Je dirais autour de Noël, à l’étage, ça parlait beaucoup, nous les petits, on ne nous avait rien dit, tenus à l’écart. Là haut, le ton était plutôt triste en cette période de guirlandes et boules dans le sapin. C’était trop loin pour qu’on puisse saisir même un mot mais tout d’un coup et tout juste un peu plus triste, une voix s’est mise à chanter. Quelle tête il a le garçon qui chante ?
Tu te souviens, nous en avons ri bien après l’enfance : une voix furibarde, une porte qui claque. Des haricots verts avec mon coq au vin ? Et puis quoi ?
Elle parle vite, j’ai l’impression que la voix éraillée qu’elle adoucit parfois comme si elle se rendait compte de son incongruité veut tout dire d’un coup la lune qui se lève la lumière du phare qui éclaire presque jusqu’à nous l’autre à droite tu vois celui-là il est sur l’embouchure les soirs de tempête quand l’eau du fleuve défie celle de l’océan les gardiens hurlent pour conjurer la peur du monstre d’eau. Mais de l’intonation de sa voix éraillée, de sa puissance, je ne saurais rien dire.
Ce qui les faisait le plus rire c’était les jours de ce qu’il appelait lumbago. Plié en deux, ils lui demandaient — tu as perdu quelque chose que tu cherches par terre ? Et puis un jour il avait perdu sa voix, ça ne les avait pas fait rire, quelqu’un qui ne pouvait plus parler ça leur avait coupé la chique.
Les voix sur la plage ont-elles le même son que dans la forêt ? Une Marie Laforêt est née pas loin d’ici, elle revient de temps en temps, on dit qu’elle a une voix d’or ou peut-être ses yeux, ils la croisent, ils chantent ses chansons à tue tête face à la mer, leurs voix, les paroles partent loin ne se laissent pas attraper, dans la forêt c’est plus près tu peux chanter doucement.
les voix à distance, les voix dans les grands espaces, les voix outrées qui feront rire : cette voix furibarde me dit quelque chose, et quelqu’un qui ne peut plus parler ( ça me parle aussi ) Merci
qui ne peut plus parler, chat dans la gorge, couper la chique…
« Mais de l’intonation de sa voix éraillée, de sa puissance, je ne saurais rien dire » et pourtant tout est dit et tellement bien dit.
Merci
Merci Marie.
La musicalité d’un joli petit conte de Noël
Merci Marion.

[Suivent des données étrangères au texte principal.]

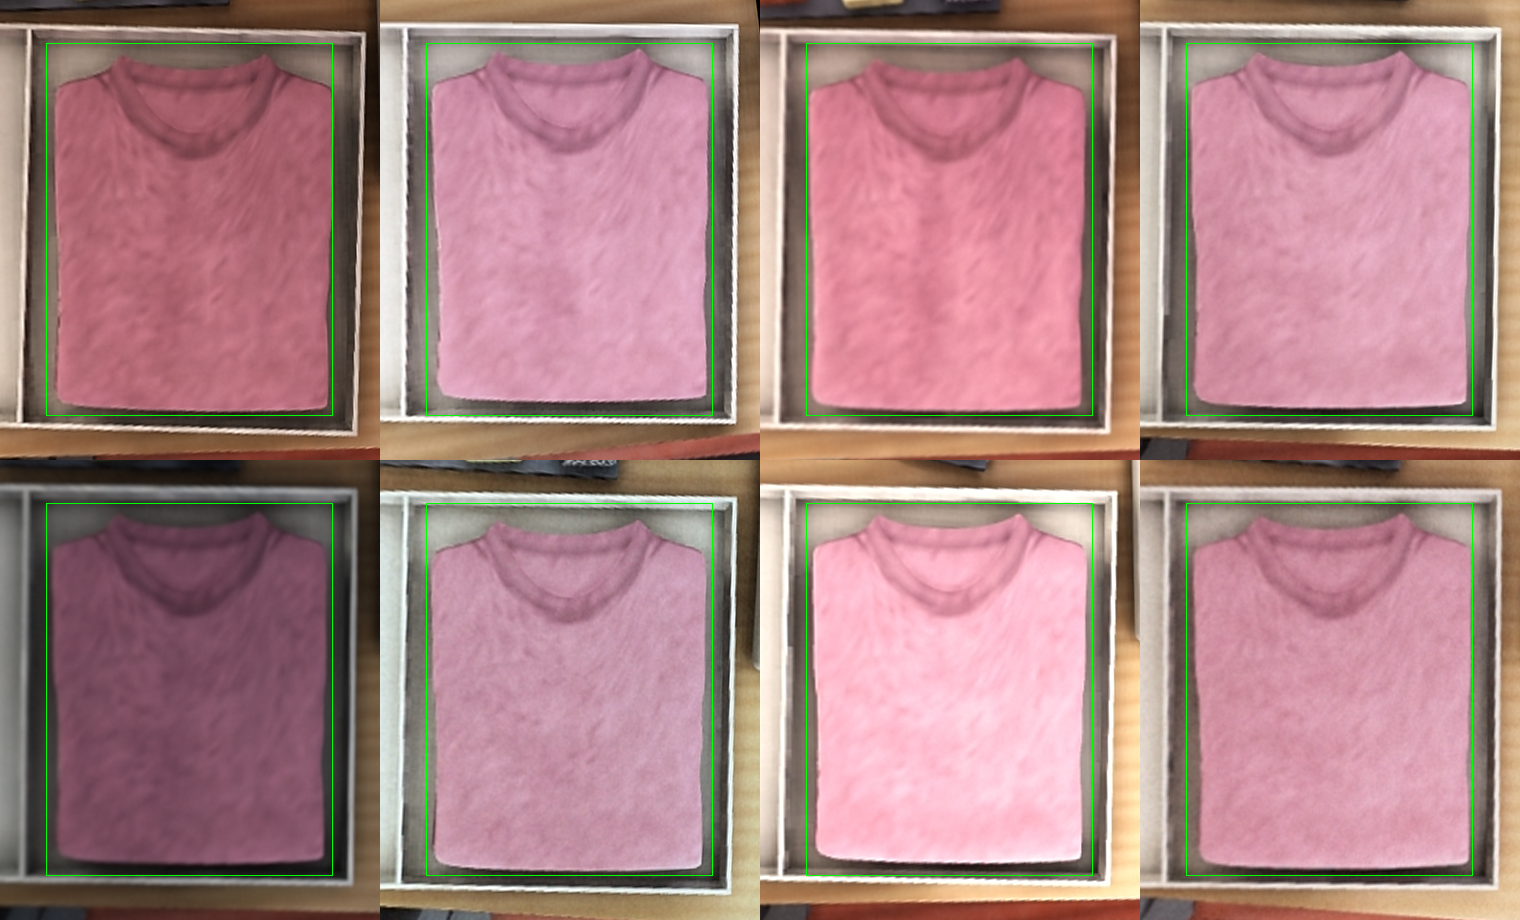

Dans une nouvelle de Dubliners de Joyce, la dernière, je crois, une voix chamboule la soirée d’une femme et l’emmène ailleurs (c’est ce dont je me souviens). John Huston en a fait un film. Mon petit conte de Noël, une lointaine variante.
et les arbres t’écoutent…
et répondent parfois bruissement …
Les « chansons à tue tête face à la mer, leurs voix, les paroles partent loin ne se laissent pas attraper, », sensation dont je retrouve la familiarité grâce à la lecture. Merci. Et l’atmosphère de la première partie, tout un monde se déplie, on voudrait en savoir plus. Belle aussi cette brièveté, la frustration en filigrane de ce qu’on ne saura pas.
Merci pour ton passage, Anne.
quel beau dernier paragraphe !
et j’aime beaucoup ta question « Les voix sur la plage ont-elles le même son que dans la forêt ? », si beau et profond… ça m’ouvre des horizons…
Merci Françoise.
Je te souhaite des horizons bavards de voix silencieuses et hurlantes.